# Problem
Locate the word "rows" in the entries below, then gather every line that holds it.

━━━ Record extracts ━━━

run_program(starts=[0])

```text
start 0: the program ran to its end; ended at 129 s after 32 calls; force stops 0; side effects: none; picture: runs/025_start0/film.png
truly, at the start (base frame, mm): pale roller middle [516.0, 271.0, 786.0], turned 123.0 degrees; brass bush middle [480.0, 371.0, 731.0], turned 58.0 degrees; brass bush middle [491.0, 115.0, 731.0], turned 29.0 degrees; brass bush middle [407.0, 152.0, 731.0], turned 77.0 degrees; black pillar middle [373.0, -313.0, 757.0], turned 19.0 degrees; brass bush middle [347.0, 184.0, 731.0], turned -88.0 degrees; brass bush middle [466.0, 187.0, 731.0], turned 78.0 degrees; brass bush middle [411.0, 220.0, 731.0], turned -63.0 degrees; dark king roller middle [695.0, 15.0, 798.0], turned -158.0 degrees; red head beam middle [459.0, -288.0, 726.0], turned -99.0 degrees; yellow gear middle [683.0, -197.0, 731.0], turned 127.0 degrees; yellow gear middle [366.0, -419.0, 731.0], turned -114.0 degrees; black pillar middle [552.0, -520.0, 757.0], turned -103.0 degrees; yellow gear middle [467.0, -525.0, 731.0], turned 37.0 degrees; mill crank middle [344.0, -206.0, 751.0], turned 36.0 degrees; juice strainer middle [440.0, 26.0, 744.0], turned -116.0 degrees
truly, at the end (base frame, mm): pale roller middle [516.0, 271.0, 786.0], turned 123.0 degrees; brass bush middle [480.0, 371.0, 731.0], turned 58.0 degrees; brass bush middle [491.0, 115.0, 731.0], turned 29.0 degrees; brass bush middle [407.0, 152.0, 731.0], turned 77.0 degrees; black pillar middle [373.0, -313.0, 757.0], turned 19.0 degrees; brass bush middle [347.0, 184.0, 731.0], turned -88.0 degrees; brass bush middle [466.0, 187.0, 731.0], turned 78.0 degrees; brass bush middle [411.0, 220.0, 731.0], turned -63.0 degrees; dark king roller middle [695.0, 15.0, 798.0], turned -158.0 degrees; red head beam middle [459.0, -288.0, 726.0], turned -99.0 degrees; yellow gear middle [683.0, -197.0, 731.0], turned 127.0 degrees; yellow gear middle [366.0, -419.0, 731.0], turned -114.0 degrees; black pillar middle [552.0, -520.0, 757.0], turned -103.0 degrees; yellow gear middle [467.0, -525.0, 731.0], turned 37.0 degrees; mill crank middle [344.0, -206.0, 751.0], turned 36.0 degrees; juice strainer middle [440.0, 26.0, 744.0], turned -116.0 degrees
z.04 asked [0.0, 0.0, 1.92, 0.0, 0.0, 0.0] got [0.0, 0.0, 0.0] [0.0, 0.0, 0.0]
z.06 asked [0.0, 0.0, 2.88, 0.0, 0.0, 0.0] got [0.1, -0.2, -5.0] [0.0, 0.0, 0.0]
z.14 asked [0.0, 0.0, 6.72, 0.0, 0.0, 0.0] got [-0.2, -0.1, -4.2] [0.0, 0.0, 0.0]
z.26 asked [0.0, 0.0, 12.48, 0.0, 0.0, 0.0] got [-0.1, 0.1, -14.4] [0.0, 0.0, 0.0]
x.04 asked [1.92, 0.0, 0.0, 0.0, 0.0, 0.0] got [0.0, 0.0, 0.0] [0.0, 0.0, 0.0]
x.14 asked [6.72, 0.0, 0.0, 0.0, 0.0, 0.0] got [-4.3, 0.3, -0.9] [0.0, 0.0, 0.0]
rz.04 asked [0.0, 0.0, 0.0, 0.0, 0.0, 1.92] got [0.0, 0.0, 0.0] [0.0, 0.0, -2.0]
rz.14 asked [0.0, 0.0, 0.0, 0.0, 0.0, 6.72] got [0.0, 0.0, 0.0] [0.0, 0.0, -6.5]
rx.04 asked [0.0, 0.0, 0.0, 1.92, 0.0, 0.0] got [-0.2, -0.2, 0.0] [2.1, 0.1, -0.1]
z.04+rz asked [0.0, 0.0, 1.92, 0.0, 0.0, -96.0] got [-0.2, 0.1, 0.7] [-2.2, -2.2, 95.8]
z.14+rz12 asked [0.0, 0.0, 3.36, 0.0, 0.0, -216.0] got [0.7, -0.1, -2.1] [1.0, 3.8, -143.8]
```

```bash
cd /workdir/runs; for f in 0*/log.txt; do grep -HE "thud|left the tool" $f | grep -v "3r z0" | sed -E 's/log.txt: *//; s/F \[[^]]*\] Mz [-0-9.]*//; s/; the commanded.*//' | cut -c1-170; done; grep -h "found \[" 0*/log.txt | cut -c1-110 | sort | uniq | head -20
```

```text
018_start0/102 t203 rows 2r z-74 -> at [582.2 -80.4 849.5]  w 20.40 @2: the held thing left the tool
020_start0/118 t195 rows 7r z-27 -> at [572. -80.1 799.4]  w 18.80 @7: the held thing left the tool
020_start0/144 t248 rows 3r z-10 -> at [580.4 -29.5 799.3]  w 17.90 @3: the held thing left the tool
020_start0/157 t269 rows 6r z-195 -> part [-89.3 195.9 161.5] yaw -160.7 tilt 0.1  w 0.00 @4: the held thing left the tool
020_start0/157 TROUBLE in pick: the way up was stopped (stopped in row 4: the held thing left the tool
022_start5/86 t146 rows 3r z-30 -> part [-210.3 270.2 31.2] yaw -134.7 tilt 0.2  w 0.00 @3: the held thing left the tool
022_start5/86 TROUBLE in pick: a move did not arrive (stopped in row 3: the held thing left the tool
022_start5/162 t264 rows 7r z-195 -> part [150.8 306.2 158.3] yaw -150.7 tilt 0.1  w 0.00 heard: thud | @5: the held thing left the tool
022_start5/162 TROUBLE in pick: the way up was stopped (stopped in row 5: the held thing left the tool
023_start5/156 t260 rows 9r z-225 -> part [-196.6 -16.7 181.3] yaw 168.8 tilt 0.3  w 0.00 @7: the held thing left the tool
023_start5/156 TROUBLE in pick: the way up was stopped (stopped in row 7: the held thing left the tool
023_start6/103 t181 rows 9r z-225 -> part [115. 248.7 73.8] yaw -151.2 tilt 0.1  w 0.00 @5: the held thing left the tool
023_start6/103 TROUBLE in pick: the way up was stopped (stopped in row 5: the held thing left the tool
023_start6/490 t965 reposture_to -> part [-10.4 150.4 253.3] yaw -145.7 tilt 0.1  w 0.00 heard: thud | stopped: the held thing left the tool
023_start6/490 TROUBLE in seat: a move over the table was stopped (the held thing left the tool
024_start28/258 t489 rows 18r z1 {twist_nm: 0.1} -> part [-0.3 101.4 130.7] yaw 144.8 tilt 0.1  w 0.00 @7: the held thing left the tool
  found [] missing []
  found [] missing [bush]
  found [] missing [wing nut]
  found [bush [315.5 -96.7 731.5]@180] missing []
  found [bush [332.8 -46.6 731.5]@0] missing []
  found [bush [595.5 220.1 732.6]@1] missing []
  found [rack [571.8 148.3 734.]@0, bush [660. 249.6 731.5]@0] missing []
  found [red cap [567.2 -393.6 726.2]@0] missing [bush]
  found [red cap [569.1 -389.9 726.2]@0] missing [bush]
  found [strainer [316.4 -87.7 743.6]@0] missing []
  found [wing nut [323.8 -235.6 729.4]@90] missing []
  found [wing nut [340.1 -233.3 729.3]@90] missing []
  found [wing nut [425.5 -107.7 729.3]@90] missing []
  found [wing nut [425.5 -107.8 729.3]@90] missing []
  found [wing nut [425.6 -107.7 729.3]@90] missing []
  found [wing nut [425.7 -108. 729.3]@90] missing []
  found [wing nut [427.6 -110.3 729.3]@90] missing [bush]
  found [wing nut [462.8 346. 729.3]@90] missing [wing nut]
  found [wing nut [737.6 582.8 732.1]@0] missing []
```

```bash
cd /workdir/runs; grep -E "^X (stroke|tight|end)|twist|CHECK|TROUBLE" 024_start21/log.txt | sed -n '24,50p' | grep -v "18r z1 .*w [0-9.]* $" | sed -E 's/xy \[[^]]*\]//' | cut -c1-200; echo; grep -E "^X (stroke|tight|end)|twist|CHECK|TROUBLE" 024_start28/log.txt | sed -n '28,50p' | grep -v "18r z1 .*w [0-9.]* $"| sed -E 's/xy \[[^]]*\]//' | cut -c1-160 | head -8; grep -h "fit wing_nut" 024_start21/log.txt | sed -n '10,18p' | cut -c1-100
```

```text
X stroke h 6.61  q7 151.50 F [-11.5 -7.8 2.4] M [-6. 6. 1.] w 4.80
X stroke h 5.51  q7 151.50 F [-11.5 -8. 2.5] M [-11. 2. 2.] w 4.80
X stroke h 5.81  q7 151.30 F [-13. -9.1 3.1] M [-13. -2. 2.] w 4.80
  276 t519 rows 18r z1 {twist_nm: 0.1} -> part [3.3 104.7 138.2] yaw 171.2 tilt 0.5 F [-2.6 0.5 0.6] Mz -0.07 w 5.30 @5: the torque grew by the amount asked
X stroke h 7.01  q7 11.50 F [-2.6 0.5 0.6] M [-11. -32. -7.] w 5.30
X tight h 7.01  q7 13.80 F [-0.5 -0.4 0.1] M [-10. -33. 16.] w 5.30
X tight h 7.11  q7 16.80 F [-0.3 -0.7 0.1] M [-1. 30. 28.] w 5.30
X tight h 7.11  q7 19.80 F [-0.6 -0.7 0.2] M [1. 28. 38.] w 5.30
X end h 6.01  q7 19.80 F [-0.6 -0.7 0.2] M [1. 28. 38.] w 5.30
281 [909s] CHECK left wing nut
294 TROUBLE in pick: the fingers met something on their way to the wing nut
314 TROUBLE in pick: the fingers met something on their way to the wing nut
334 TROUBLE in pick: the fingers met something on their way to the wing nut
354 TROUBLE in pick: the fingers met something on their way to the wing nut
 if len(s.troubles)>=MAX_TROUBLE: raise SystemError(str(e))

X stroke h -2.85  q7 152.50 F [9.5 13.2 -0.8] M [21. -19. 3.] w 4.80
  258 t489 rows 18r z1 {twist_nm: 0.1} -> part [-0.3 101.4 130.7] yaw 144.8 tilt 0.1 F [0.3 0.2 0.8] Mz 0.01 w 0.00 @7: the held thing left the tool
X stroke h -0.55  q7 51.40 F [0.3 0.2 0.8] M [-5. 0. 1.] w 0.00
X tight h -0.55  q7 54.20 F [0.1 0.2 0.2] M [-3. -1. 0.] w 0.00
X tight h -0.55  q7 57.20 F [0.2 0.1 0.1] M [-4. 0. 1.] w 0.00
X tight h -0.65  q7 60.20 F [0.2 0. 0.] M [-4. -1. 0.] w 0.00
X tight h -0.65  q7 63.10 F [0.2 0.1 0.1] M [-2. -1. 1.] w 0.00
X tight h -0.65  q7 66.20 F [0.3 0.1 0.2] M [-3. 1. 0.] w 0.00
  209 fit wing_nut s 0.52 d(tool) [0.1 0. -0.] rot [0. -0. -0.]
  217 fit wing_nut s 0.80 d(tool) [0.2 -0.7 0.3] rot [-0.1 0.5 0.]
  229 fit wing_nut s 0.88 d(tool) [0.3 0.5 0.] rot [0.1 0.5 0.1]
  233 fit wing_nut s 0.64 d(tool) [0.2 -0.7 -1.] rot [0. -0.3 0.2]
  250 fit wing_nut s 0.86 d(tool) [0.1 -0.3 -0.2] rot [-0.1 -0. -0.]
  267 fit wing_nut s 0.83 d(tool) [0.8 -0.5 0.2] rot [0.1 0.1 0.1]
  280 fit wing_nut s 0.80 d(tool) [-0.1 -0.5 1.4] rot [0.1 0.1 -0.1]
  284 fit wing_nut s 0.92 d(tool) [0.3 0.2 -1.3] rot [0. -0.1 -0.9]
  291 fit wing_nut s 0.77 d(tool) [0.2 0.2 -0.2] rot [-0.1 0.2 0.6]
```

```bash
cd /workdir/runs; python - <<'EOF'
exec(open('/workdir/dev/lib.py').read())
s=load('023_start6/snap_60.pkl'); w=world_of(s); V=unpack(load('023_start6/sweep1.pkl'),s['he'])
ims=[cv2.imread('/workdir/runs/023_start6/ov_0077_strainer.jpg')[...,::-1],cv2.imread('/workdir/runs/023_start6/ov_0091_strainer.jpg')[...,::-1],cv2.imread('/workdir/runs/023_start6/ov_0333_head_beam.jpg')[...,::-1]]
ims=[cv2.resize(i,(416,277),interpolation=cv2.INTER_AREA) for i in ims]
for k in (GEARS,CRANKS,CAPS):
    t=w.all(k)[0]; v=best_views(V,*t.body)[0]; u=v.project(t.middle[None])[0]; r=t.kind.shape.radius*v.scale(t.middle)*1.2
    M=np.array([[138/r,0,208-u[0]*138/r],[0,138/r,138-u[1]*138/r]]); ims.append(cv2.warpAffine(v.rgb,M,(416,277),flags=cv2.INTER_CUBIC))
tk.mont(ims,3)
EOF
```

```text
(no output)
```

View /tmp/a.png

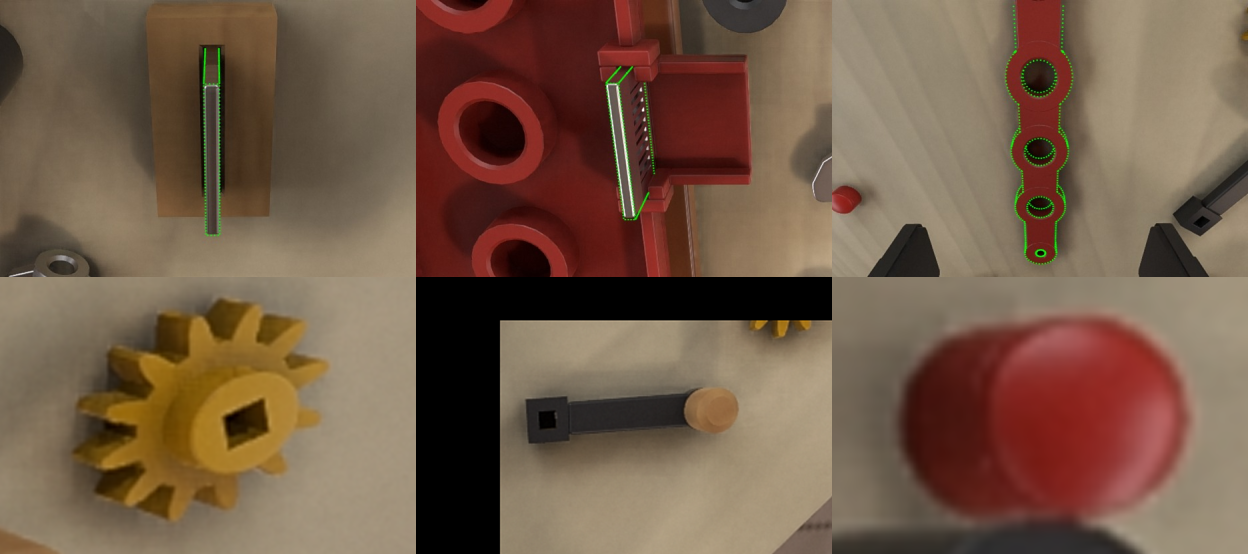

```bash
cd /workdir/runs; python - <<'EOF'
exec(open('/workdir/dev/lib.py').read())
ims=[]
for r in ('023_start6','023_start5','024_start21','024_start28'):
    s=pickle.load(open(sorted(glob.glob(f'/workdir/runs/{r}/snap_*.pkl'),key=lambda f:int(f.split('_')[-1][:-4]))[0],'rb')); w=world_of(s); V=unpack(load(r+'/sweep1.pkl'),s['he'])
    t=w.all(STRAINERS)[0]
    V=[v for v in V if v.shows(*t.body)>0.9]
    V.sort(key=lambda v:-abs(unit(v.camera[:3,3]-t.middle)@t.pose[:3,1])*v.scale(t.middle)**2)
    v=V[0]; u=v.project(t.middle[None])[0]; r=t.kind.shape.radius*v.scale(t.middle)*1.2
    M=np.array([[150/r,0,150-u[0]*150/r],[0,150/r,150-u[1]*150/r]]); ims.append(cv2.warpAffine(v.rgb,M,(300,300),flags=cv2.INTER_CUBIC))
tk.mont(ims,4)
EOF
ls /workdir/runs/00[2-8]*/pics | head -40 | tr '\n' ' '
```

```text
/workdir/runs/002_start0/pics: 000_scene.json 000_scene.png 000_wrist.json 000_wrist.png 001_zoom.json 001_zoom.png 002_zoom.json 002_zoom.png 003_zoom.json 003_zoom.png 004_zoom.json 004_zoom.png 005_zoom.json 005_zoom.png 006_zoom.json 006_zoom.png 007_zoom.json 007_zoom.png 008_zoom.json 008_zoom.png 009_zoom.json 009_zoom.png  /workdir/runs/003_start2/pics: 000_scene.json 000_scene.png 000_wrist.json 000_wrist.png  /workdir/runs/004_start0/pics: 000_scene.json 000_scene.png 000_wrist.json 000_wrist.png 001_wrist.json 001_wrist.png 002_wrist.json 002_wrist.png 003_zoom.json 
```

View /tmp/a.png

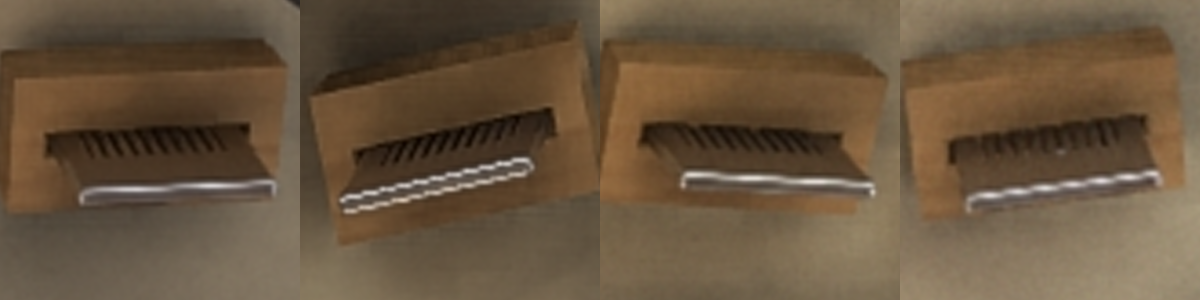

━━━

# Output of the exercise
018_start0/102 t203 rows 2r z-74 -> at [582.2 -80.4 849.5]  w 20.40 @2: the held thing left the tool
020_start0/118 t195 rows 7r z-27 -> at [572. -80.1 799.4]  w 18.80 @7: the held thing left the tool
020_start0/144 t248 rows 3r z-10 -> at [580.4 -29.5 799.3]  w 17.90 @3: the held thing left the tool
020_start0/157 t269 rows 6r z-195 -> part [-89.3 195.9 161.5] yaw -160.7 tilt 0.1  w 0.00 @4: the held thing left the tool
022_start5/86 t146 rows 3r z-30 -> part [-210.3 270.2 31.2] yaw -134.7 tilt 0.2  w 0.00 @3: the held thing left the tool
022_start5/162 t264 rows 7r z-195 -> part [150.8 306.2 158.3] yaw -150.7 tilt 0.1  w 0.00 heard: thud | @5: the held thing left the tool
023_start5/156 t260 rows 9r z-225 -> part [-196.6 -16.7 181.3] yaw 168.8 tilt 0.3  w 0.00 @7: the held thing left the tool
023_start6/103 t181 rows 9r z-225 -> part [115. 248.7 73.8] yaw -151.2 tilt 0.1  w 0.00 @5: the held thing left the tool
024_start28/258 t489 rows 18r z1 {twist_nm: 0.1} -> part [-0.3 101.4 130.7] yaw 144.8 tilt 0.1  w 0.00 @7: the held thing left the tool
  276 t519 rows 18r z1 {twist_nm: 0.1} -> part [3.3 104.7 138.2] yaw 171.2 tilt 0.5 F [-2.6 0.5 0.6] Mz -0.07 w 5.30 @5: the torque grew by the amount asked
  258 t489 rows 18r z1 {twist_nm: 0.1} -> part [-0.3 101.4 130.7] yaw 144.8 tilt 0.1 F [0.3 0.2 0.8] Mz 0.01 w 0.00 @7: the held thing left the tool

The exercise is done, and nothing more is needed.